Knapp 15.000 Tote, zerstörte Häuser und Mühlen, eine verlorene Ernte – die Burchardiflut vom 11. auf den 12. Oktober 1634 brachte aber nicht nur gewaltiges Leid über Nordfriesland. Sie veränderte auch den Küstenverlauf im Norden für immer.
Als sich am Nachmittag des 11. Oktober 1634 der Norden verfinsterte, wussten die Menschen im Norden, dass ein schwerer Sturm aufziehen würde. Sie holten vorsichtshalber das Vieh herein, wo sie denn konnten, und wappneten sich vor dem, was kommen sollte.

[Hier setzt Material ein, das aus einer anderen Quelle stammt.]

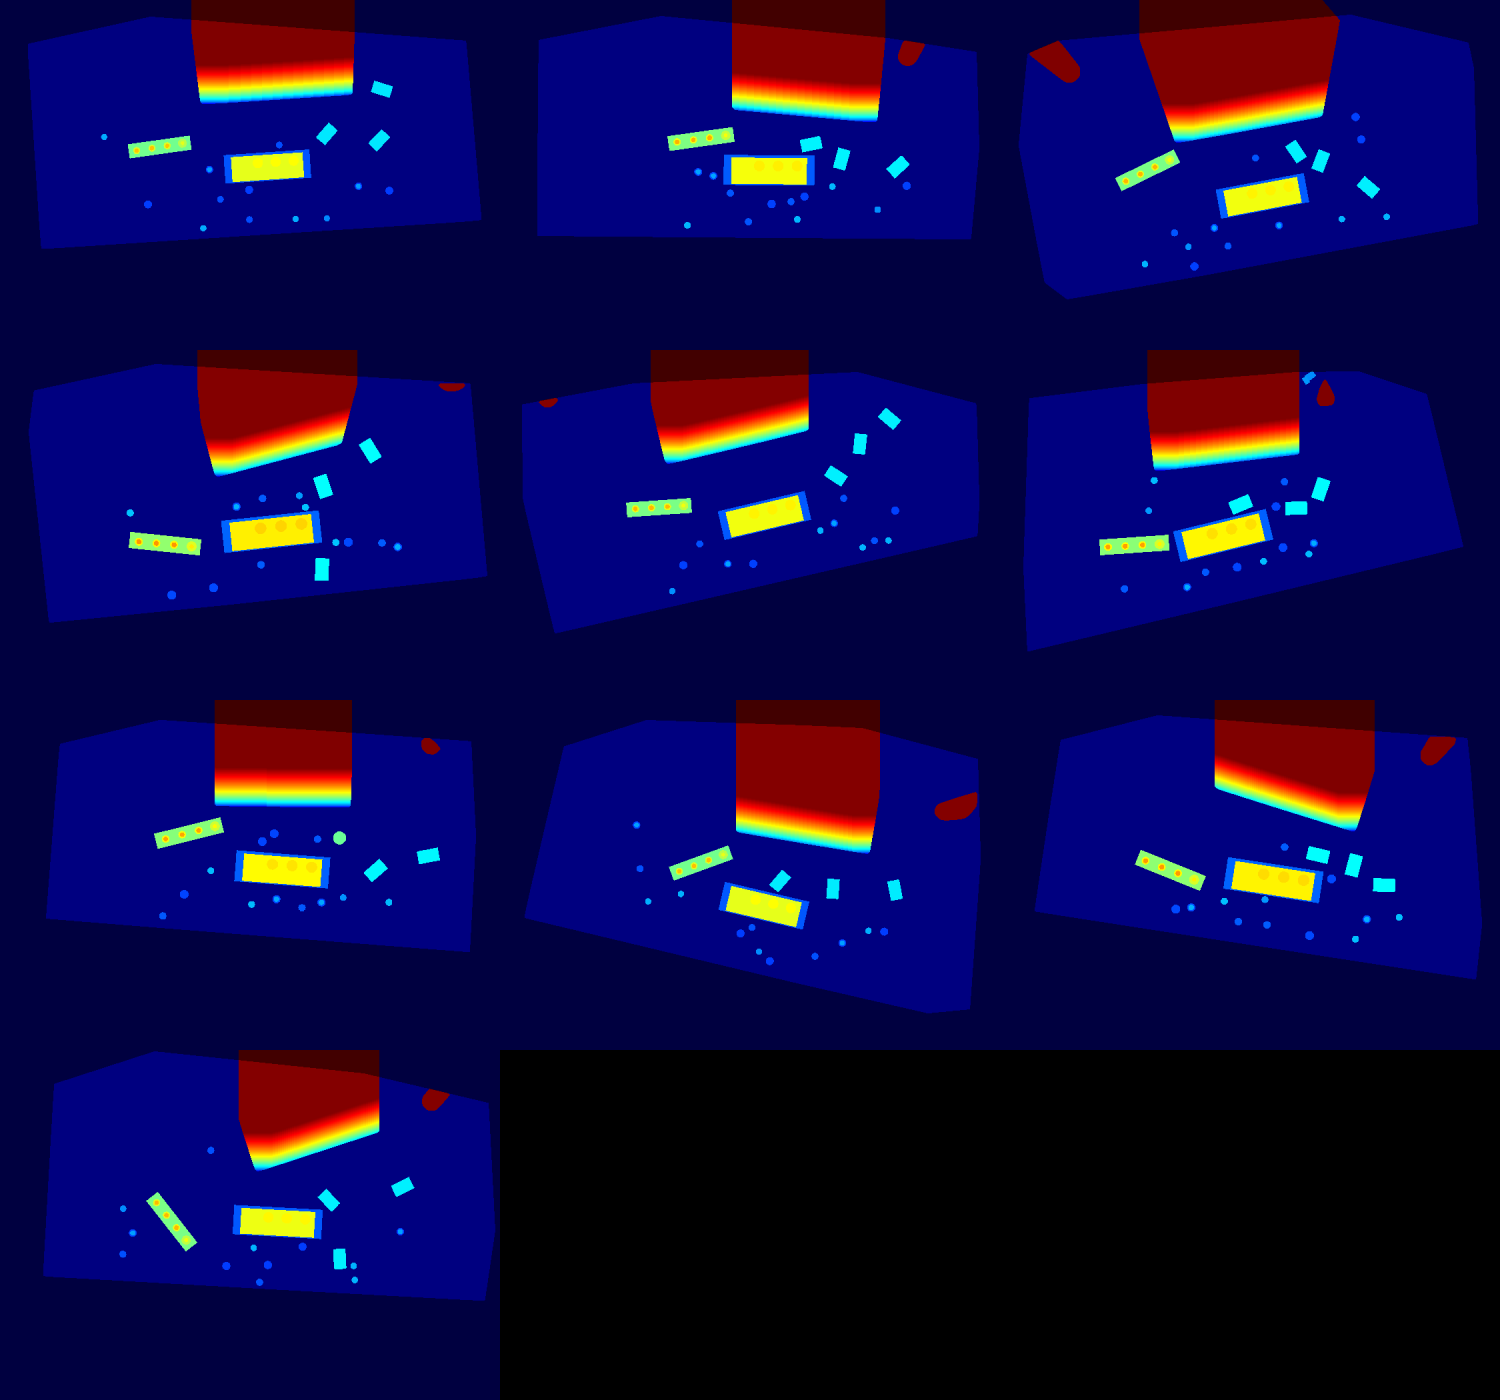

Doch entgegenzusetzen hatten sie der furchtbaren Sturmflut nichts. Die „Grote Mandränke“, das „Große Ertrinken“ kostete bis zu 15.000 Küstenbewohnern in Nordfriesland das Leben. Und sie veränderte für immer die Küstenlinie: große Teile der Insel Alt-Nordstrand versanken für immer im Meer. Benannt wurde die Sturmflut, wie damals üblich, nach einem Heiligen: dem Bischof Burkhard von Würzburg, dessen Namenstag der 14. Oktober ist: Burchardiflut.
Ein Augenzeugenbericht der Burchardiflut
Es gibt einen Augenzeugenbericht, der schildert, wie sich die Lage entwickelte. Er stammt von Jan Adriaanszoon Leeghtwater, einem niederländischen Wasserbauingenieur. Sein Auftrag war es, in der Dagebüller Bucht dem Meer Land abzugewinnen. Sie flüchteten aus ihrem Haus, über den Deich, an dessen Krone bereits die Nordsee stand, in ein weiter höher gelegenes Herrenhaus. Dort harrten bereits andere Flüchtlinge aus. Er schreibt:
„Der wehte platt gegen das Herrenhaus, so hart und steif, wie ich’s in meinem Leben nicht gesehen habe. An einer starken Tür, die an der Westseite stand, sprangen die Riegel aus dem Pfosten von den Meereswogen, so daß das Wasser das Feuer auslöschte und so hoch auf den Flur kam, daß es über meine Kniestiefel hinweglief, ungefähr 13 Fuß höher als das Maifeld des alten Landes […] Am Nordende des Herrenhauses, welches dicht am Seetief stand, spülte die Erde unter dem Haus weg […]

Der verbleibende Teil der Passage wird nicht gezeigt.